Banks continue with consolidation game
VPBank last week was rumoured to be close to an agreement to sell 15 per cent of stakes to Sumitomo Mitsui Financial Group, one of Japan’s largest financial companies. The estimated agreement is valued at around $1.4 billion, cited Bloomberg.
“The Vietnamese bank will sell more than one billion shares to SMBC Consumer Finance, a unit of the Japanese megabank, for $1.35-1.39 each,” the newswire noted.
VNDirect Securities told VIR that due to a high capital adequacy ratio of 20.5 per cent in 2022, VPBank could receive a higher credit limit from the State Bank of Vietnam this year. In addition, the brokerage predicted that the bank would invest significantly to diversify its products and expand its footprint in other segments, such as VPBank Securities in the securities market or OPES – its new non-life insurance arm.
With the 15 per cent stake sale to SMBC, VPBank would consolidate and enhance its comprehensive partnership with Sumitomo Mitsui, stated VNDirect. Thus, the Japanese financial group could aid the Hanoi-backed bank in strengthening its banking governance processes and regulations, as well as providing access to abundant foreign capital.
“If the deal is completed, VPBank will become the second-largest commercial bank in terms of equity (excluding minority interests) in Vietnam, just behind Vietcombank,” VNDirect said.
As a result of Japan’s ultra-low interest rates and its shrinking market, SMBC is looking to capture lucrative prospects in developing economies in Asia through merger or acquisition.
In November last year, Sumitomo Mitsui announced that it would purchase an additional 15 per cent stake in the Rizal Commercial Banking Corporation of the Philippines – a move illustrating its bold ambition to tap into the Southeast Asian financial sector.
According to research by Mizuho Bank in late 2022, of the 15 foreign strategic investors involved in the divestment of Vietnam’s state-owned enterprises since 2012, nine are Japanese businesses.
“While there may be difficulties in the near future, Vietnam is still an appealing country for Japanese investors because of its high GDP growth rate each year,” said Soichi Nakajima, section manager of the Asian business group at the Mitsubishi Research Institute.
Elsewhere, Petrolimex last week also approved the plan to offer shares of its banking subsidiary, PGBank. Petrolimex plans to offer 120 million shares, equivalent to 40 per cent of its charter capital, with a starting price of VND21,300 (93 US cents) per share through a public auction at the Ho Chi Minh Stock Exchange.
The estimated time according to regulations on public offering auction is within 90 days from the effective date of the registration certificate offering.
Experts believed that Petrolimex’s divestment could lay a foundation for PGBank to find competent strategic shareholders with potential to increase capital after 12 years of stagnation. Currently, the bank has the lowest charter capital in the whole domestic banking system. Previously, it almost sold stakes to VietinBank, MSB, and HDBank. The last time PGBank expanded its financial foundation was in 2010 through issuing new shares and converting bonds.

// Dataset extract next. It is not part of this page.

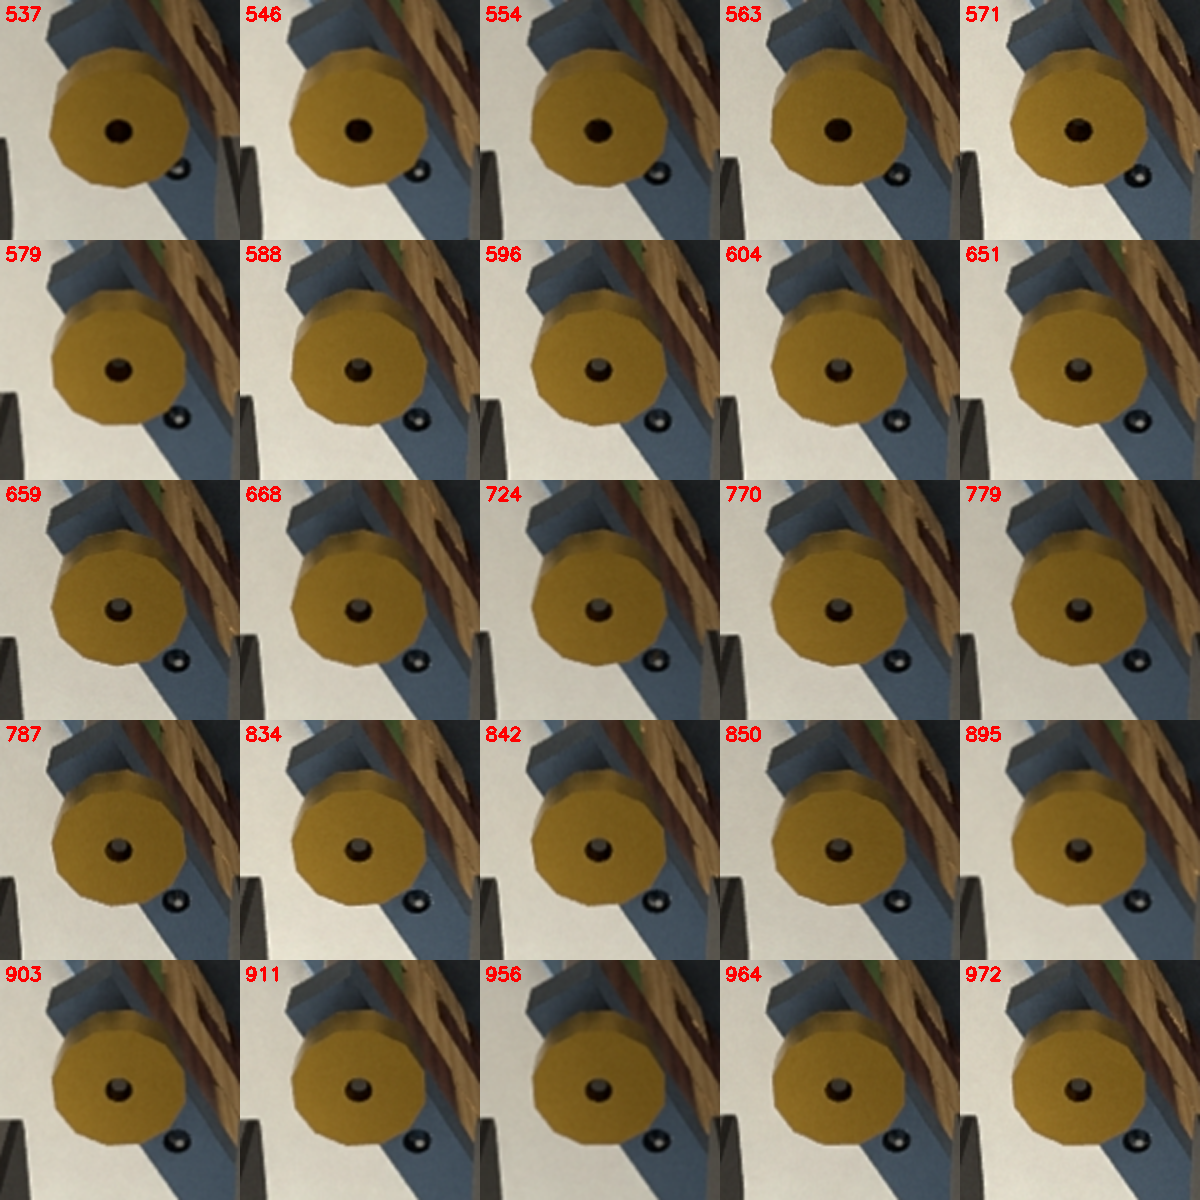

Earlier this month, US-headquartered banking group Citi announced it has completed the sale of Citi’s Vietnam retail banking and consumer credit card businesses to Singaporean bank UOB, which includes the transfer of approximately 575 staff.
Citi and UOB first announced the transaction in early in 2022 as part of a broader sale agreement covering consumer banking across Malaysia, Thailand, Vietnam, and Indonesia, though excluding the bank’s institutional businesses.
Citi Legacy Franchises CEO Titi Cole said, “The completed sale of our consumer business in Vietnam puts us one step closer to delivering on our divestiture mandate as part of the firm’s strategy refresh. We are confident that our former employees have a bright future at UOB, and we look forward to seeing them thrive.”
This month, BRG-backed SeABank received an investment of $100 million from the International Finance Corporation in a bid to promote housing lending, which increased the total investment from the corporation into the bank to nearly $400 million.
In February, SeABank successfully raised its charter capital from $837 million to over $862 million after a share issue under the 2022 employee stock ownership plan. And last year, it signalled its intention to sell up to 15 per cent of its shares to foreign investors.
The bank was reportedly working with a financial adviser to try to pique the interest of potential purchasers, which may include private equity firms and other financial institutions.
Meanwhile, FPT Capital – the investment fund manager of FPT Group – last week completed its sale of around 783,000 shares of TPBank’s charter capital. After the transaction, FPT Capital no longer holds any shares in TPBank.